Çenemi kavrayıp beni kendine çekerken kurtulmaya çalışmadım. Kurtulma girişimlerimin sonu hep kötü bittiği için bir an önce benden sıkılmasını beklemekten başka çarem kalmamıştı. Bugün sana istediğini vermeyeceğim. Hıncını başkasından çıkar.
"Güzel değilsin. Zeki olmadığını biliyoruz."
Çenemi sıktı. Acıdan gözlerim yaşardı. İzi kalacaktı.
"Bu gözlerin işe yarayacağını mı sanıyorsun?" Bakışları midemi bulandırmıştı.
"Cezalandırmak mı?" Güldü. "Aslında bunun için bizi ödüllendirirdi. Senden kurtulmayı o kadar çok istiyor ki. Sadece diğer krallıklar soracağı için yapamıyor. Öldürülmesini emrettim, diyemez. Talihsiz kız bir böceğe kurban gitti. Çok hoş olur doğrusu. Diğerleri de çok gençti yazık olmuş der ve hayatlarına kaldıkları yerden devam ederler."
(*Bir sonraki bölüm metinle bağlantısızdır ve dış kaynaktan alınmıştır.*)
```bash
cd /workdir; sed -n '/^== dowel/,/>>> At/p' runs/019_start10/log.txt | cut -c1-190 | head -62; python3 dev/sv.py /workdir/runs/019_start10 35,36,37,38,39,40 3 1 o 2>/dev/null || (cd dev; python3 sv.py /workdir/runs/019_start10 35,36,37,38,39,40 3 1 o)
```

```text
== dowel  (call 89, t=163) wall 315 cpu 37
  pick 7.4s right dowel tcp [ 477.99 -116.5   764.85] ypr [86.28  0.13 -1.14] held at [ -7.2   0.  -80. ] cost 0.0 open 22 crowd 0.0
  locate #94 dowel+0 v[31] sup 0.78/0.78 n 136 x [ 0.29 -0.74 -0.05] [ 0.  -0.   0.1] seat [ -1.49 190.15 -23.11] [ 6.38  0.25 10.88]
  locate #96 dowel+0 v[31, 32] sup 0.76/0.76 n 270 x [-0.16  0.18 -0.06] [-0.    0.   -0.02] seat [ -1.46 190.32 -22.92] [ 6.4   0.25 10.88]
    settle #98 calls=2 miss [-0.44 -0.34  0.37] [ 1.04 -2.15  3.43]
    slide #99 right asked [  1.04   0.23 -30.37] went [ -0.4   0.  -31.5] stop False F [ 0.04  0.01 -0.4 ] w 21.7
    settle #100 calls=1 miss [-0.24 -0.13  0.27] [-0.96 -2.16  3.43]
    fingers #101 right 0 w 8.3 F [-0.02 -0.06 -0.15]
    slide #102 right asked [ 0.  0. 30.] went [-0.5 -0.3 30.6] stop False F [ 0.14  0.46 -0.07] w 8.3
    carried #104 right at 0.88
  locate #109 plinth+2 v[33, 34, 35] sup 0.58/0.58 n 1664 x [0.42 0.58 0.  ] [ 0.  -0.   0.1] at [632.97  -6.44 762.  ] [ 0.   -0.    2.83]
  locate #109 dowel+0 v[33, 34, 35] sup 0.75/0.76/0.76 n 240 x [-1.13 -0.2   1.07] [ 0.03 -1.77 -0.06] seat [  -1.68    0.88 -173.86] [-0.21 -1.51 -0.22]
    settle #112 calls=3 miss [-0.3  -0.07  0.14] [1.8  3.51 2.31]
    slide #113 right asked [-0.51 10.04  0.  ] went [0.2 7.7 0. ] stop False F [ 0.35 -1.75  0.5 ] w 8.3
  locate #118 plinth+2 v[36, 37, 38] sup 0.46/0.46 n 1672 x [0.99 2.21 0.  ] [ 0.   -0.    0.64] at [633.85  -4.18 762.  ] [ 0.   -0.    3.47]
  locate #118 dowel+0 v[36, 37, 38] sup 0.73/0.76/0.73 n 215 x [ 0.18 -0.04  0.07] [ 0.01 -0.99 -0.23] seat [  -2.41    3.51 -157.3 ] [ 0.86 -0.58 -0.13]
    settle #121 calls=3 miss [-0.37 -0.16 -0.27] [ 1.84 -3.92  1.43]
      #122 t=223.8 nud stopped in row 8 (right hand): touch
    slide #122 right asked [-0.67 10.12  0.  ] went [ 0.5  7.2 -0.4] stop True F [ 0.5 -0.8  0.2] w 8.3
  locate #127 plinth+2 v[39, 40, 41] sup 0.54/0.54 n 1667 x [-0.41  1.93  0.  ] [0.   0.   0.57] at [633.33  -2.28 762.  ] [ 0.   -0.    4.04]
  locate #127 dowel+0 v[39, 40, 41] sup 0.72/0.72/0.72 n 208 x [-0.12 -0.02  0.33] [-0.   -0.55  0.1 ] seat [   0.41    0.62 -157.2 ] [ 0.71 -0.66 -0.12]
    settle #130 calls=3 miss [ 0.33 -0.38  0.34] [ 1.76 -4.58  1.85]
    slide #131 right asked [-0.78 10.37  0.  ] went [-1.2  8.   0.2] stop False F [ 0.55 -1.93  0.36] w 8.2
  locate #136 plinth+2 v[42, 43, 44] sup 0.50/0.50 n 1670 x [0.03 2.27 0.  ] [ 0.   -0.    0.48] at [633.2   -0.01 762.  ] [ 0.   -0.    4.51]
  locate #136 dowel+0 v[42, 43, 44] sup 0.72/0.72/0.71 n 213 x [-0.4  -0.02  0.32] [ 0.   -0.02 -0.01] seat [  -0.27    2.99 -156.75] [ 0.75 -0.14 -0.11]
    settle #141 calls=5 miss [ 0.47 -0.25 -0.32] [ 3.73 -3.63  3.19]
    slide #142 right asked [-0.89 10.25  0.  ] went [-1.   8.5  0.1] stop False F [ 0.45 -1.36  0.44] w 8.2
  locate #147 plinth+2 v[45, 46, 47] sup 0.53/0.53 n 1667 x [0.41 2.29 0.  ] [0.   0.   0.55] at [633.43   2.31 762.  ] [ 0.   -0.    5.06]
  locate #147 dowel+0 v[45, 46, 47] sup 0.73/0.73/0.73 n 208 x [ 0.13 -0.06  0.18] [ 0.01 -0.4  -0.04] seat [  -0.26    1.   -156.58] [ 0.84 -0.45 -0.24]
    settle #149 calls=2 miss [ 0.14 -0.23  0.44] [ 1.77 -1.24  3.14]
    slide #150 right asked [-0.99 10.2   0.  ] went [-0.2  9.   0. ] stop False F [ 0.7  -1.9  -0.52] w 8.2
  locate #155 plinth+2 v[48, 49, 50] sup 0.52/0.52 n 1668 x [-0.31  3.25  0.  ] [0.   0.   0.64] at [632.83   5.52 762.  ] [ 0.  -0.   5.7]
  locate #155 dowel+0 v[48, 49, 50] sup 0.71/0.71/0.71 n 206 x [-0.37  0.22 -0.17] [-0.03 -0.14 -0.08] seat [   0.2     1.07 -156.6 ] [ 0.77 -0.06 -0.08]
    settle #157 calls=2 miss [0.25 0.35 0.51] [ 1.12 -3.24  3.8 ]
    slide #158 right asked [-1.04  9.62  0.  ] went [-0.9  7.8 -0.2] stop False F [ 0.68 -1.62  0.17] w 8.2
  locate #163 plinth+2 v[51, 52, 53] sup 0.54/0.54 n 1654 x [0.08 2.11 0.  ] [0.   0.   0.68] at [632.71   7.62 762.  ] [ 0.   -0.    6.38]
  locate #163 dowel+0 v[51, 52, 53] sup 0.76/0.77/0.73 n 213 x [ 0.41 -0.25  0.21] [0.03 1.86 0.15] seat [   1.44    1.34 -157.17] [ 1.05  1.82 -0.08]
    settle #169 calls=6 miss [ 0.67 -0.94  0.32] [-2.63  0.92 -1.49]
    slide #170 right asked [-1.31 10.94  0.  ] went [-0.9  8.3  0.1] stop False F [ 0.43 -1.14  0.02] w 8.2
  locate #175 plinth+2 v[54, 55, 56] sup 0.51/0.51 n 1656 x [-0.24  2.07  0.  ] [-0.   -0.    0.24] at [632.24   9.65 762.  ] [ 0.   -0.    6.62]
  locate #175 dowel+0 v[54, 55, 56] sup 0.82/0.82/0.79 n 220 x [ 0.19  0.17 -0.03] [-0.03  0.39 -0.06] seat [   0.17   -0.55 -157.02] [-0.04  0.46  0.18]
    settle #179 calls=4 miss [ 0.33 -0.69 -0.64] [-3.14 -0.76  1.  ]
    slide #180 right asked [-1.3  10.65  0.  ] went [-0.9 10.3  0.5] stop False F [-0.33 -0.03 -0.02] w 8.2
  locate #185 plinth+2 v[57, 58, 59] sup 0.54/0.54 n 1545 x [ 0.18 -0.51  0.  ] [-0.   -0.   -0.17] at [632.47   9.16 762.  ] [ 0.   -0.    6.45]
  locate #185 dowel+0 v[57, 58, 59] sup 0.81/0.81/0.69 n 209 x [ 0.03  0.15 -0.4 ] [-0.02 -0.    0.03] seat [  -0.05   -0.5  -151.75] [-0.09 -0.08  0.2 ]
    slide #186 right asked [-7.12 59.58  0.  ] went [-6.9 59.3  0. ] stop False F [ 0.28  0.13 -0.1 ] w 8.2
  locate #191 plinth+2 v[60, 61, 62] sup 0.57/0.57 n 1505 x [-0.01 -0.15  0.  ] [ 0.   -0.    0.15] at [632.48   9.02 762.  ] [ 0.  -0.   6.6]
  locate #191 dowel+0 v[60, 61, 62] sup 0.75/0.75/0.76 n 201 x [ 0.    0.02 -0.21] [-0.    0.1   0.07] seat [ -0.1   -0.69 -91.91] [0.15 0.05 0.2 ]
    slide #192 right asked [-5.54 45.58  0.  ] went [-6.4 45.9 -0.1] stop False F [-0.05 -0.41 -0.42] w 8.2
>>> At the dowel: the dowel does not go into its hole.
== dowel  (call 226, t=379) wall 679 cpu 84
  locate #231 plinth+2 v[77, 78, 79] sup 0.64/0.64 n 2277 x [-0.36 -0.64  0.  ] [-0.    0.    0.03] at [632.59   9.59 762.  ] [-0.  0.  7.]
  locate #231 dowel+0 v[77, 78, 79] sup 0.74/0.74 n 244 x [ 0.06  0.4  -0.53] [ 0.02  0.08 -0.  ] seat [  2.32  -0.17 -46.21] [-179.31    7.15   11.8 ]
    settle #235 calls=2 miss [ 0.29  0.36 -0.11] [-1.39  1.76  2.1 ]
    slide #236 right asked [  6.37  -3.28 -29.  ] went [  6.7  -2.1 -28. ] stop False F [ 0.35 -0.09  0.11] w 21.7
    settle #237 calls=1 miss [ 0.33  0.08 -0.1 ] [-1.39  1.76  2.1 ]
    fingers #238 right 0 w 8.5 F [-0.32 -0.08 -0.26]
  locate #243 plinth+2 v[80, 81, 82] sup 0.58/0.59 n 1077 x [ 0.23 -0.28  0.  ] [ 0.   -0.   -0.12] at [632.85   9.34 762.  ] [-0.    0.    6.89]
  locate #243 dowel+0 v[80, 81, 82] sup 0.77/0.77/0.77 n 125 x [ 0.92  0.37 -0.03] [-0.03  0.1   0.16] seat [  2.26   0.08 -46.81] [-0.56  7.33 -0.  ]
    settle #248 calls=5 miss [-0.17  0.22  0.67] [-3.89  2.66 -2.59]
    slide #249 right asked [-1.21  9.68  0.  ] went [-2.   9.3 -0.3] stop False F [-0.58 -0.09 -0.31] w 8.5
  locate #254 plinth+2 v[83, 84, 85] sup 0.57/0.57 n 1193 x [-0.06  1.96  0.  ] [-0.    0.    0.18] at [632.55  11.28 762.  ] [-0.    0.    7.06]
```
Bitirdiğinde en ufak duygu belirtisi için bekledi. Göz yaşı, öfke ya da çatık kaşlar. Hiçbir şey alamayacağını nihayet anladığındaysa çenemi son kez sıktı. Parmaklıklardan uzaklaşıp yerine dönerken sessiz ve derin bir nefes aldım. Başardın. Ama zafer kazanmış gibi hissetmiyordum. Haklıydı. Bir değerim yoktu. Yerim yoktu. Sıfatım, ünvanım hepsi elimden alınmıştı. Tek gecede. Gerçekten benim olsalardı elimden almaları bu kadar kolay olur muydu acaba?

İkinci muhafız elinde yemeğimle geldiğinde artık aç değildim.